Nachgefragt bei … Ulrich Lang New York

Roger Szmulewicz, Galerist, Fifty One Fine Art, Antwerpen; Foto: Erik Swain

„Die Seele aller Wesen ist ihr Duft“ – Immer und immer wieder habe ich darüber nachgedacht, wie ich die einleitenden Worte für dieses Interview beginnen könnte, um meinem Gesprächspartner annähernd gerecht werden zu können. Ungelogen, es war nicht leicht und keinesfalls wollte ich bei meiner Wortwahl reißerisch oder anwerbend klingen. Denn wenn es genau zwei Attribute gibt, die einem beim Namen Ulrich Lang definitiv nicht im Kopf herumschwirren, dann sind es wohl diese. Vielmehr hat der feinsinnige Parfümdesigner (für Menschen wie ihn ist wohl der französisch-elegante Ausdruck „créateur“ erschaffen worden) mit ULRICH LANG NEW YORK eine Duftästhetik geschaffen, die bis heute seinesgleichen sucht.

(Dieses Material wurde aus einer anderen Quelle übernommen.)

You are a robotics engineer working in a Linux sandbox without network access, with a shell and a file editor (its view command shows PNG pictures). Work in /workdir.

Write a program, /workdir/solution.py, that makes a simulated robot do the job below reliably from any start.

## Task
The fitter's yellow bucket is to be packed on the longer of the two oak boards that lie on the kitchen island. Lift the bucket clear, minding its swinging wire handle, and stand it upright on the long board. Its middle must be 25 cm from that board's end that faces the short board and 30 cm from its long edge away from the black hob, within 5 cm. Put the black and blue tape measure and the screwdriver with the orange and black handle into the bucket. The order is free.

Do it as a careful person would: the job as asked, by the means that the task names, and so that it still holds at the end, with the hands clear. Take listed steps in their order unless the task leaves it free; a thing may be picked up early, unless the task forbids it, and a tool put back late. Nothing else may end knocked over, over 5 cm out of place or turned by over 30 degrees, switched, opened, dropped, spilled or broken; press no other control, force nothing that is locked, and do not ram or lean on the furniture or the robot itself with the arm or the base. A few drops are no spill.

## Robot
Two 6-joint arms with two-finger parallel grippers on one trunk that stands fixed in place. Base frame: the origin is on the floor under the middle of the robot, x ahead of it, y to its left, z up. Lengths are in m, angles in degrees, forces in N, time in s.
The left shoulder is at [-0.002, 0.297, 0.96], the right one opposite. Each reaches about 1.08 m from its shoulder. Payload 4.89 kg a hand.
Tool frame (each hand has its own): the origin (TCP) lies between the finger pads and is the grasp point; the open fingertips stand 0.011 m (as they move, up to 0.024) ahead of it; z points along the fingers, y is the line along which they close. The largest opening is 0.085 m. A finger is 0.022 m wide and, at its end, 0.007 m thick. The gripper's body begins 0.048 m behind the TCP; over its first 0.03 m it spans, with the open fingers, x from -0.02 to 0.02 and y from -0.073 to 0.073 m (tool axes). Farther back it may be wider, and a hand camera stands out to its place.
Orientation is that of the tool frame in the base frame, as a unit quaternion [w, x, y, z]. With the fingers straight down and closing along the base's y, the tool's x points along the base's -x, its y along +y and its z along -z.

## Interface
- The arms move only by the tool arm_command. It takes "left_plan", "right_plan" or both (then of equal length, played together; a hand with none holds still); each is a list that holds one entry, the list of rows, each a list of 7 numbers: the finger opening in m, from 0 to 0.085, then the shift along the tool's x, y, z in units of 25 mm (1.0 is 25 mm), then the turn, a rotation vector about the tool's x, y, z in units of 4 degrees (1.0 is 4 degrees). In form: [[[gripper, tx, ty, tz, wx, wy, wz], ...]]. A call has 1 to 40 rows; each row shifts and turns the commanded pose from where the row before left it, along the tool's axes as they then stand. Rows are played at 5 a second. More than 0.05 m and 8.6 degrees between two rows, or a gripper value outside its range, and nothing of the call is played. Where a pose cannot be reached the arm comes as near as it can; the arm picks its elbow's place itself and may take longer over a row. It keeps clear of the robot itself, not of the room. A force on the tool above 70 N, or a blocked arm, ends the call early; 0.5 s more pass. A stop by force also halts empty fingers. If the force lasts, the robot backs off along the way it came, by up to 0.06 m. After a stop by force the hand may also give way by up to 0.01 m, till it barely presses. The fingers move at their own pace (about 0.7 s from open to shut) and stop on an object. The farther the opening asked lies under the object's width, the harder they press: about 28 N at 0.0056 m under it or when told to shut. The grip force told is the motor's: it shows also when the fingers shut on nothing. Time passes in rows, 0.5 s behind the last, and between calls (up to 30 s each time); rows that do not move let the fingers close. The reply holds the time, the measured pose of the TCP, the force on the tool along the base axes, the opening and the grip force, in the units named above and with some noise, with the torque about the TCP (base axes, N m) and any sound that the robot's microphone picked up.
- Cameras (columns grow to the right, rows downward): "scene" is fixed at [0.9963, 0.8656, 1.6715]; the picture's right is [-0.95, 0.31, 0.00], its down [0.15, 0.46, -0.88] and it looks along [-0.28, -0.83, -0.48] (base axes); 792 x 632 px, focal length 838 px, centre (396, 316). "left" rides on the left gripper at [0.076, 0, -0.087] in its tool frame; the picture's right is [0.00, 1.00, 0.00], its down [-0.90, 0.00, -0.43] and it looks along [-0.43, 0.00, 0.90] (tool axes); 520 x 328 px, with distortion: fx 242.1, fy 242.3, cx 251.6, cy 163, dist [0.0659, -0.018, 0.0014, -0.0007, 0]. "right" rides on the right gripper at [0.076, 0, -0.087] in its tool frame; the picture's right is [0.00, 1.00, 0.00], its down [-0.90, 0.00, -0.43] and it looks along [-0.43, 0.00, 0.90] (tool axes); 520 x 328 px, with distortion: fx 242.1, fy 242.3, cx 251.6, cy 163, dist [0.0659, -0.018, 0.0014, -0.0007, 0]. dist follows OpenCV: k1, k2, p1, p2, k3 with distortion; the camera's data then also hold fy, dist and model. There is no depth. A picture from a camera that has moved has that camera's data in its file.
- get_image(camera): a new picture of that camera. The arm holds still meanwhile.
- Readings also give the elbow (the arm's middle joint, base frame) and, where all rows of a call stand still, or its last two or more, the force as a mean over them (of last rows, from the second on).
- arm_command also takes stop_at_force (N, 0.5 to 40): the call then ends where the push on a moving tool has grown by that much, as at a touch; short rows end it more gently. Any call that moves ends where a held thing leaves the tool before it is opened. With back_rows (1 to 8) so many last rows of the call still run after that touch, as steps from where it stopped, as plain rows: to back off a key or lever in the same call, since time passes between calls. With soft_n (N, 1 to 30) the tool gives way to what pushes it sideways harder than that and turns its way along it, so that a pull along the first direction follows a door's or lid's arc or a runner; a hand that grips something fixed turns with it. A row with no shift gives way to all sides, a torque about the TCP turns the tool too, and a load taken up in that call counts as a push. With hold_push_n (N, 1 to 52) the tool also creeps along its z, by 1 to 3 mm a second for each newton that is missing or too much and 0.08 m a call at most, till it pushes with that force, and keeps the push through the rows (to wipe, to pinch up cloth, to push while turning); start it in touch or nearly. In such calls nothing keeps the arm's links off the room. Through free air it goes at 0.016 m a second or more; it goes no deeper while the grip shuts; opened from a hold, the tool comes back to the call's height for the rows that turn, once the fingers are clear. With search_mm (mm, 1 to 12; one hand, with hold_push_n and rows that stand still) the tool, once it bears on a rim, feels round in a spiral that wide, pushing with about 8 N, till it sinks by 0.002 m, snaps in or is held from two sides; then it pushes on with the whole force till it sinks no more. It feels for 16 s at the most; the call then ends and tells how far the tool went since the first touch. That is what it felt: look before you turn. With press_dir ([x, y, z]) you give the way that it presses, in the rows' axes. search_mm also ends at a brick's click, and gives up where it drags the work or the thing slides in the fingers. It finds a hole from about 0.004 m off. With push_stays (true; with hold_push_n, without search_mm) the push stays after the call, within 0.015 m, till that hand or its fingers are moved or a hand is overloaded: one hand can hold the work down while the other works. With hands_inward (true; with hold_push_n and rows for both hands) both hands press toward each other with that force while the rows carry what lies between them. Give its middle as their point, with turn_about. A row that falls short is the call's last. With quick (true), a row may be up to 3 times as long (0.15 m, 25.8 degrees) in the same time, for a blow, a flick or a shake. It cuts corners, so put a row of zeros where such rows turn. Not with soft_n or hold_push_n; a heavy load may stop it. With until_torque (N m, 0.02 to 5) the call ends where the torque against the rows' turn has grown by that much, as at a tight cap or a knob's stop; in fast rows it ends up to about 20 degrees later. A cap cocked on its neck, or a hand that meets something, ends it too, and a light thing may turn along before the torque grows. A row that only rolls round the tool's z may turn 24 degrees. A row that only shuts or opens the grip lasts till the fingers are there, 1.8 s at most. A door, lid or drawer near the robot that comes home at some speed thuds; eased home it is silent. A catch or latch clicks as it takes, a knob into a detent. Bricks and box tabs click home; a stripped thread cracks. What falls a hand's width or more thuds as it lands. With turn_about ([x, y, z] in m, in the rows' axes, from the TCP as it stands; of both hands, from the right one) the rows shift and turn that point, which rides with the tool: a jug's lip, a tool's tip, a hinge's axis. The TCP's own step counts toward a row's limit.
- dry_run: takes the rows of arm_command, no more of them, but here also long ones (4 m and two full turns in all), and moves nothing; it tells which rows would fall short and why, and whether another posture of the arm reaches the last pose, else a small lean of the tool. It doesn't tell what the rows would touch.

Deshalb aus vollem Herzen und ganz ungeniert ein Süßkind-Zitat aus dem Roman „Das Parfum“ zur Einleitung. Ich kann mich noch genau daran erinnern, wie ich das erste Mal an meinem ersten „Lightscape“-Flakon genestelt habe und anschließend die ersten zwei Spritzer Willkommen heißen durfte. Der Duft ist mittlerweile aufgebraucht, die Treue zu ULNY aber ungebrochen. Darf ich vorstellen, Ulrich…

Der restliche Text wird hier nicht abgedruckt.